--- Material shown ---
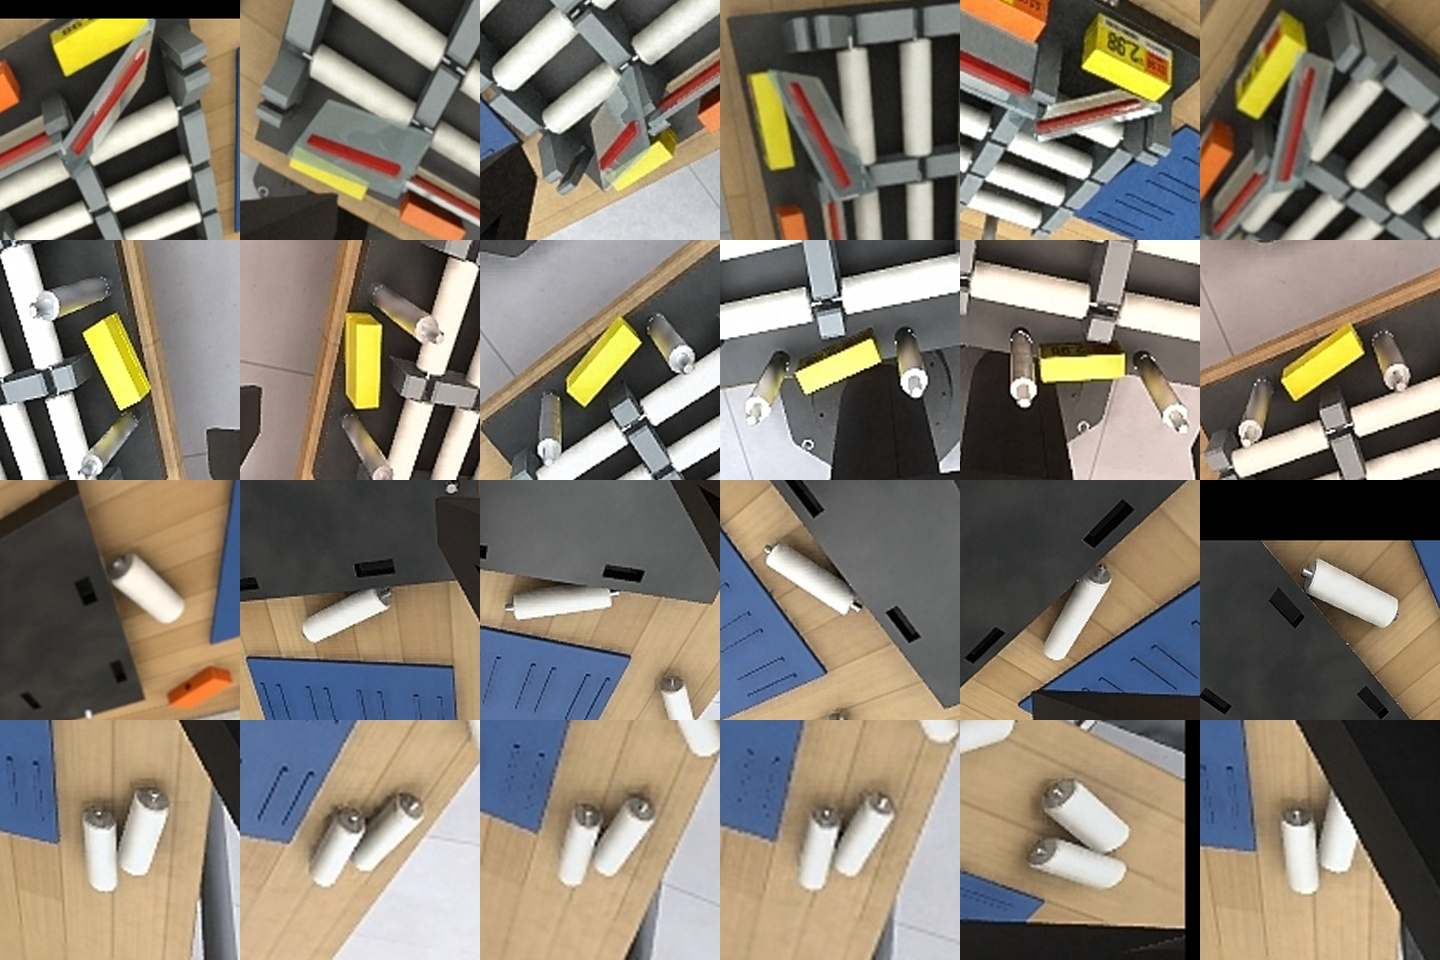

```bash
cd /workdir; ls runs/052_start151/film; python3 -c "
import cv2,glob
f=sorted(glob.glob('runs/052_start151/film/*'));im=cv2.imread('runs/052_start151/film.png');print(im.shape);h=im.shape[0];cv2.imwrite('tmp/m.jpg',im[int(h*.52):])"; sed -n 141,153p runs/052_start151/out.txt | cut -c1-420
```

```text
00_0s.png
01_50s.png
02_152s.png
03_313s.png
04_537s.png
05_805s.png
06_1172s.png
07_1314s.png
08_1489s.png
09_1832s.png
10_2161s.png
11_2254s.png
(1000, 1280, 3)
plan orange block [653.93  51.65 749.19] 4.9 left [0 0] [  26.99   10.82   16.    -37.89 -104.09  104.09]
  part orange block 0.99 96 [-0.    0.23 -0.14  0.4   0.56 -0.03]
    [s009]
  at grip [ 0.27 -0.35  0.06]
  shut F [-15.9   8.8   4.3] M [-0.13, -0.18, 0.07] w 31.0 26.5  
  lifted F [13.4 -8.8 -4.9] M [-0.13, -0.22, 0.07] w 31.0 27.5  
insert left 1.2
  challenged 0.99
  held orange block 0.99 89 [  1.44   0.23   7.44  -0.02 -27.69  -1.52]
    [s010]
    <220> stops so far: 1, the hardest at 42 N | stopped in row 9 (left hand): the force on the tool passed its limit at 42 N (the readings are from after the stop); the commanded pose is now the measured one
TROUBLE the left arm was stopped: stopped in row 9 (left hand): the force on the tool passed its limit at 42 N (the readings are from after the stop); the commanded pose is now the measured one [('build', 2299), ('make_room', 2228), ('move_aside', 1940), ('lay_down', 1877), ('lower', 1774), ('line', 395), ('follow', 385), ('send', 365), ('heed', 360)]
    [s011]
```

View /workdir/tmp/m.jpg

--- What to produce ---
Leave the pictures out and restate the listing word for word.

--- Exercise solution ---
```bash
cd /workdir; ls runs/052_start151/film; python3 -c "
import cv2,glob
f=sorted(glob.glob('runs/052_start151/film/*'));im=cv2.imread('runs/052_start151/film.png');print(im.shape);h=im.shape[0];cv2.imwrite('tmp/m.jpg',im[int(h*.52):])"; sed -n 141,153p runs/052_start151/out.txt | cut -c1-420
```

```text
00_0s.png
01_50s.png
02_152s.png
03_313s.png
04_537s.png
05_805s.png
06_1172s.png
07_1314s.png
08_1489s.png
09_1832s.png
10_2161s.png
11_2254s.png
(1000, 1280, 3)
plan orange block [653.93  51.65 749.19] 4.9 left [0 0] [  26.99   10.82   16.    -37.89 -104.09  104.09]
  part orange block 0.99 96 [-0.    0.23 -0.14  0.4   0.56 -0.03]
    [s009]
  at grip [ 0.27 -0.35  0.06]
  shut F [-15.9   8.8   4.3] M [-0.13, -0.18, 0.07] w 31.0 26.5  
  lifted F [13.4 -8.8 -4.9] M [-0.13, -0.22, 0.07] w 31.0 27.5  
insert left 1.2
  challenged 0.99
  held orange block 0.99 89 [  1.44   0.23   7.44  -0.02 -27.69  -1.52]
    [s010]
    <220> stops so far: 1, the hardest at 42 N | stopped in row 9 (left hand): the force on the tool passed its limit at 42 N (the readings are from after the stop); the commanded pose is now the measured one
TROUBLE the left arm was stopped: stopped in row 9 (left hand): the force on the tool passed its limit at 42 N (the readings are from after the stop); the commanded pose is now the measured one [('build', 2299), ('make_room', 2228), ('move_aside', 1940), ('lay_down', 1877), ('lower', 1774), ('line', 395), ('follow', 385), ('send', 365), ('heed', 360)]
    [s011]
```

View /workdir/tmp/m.jpg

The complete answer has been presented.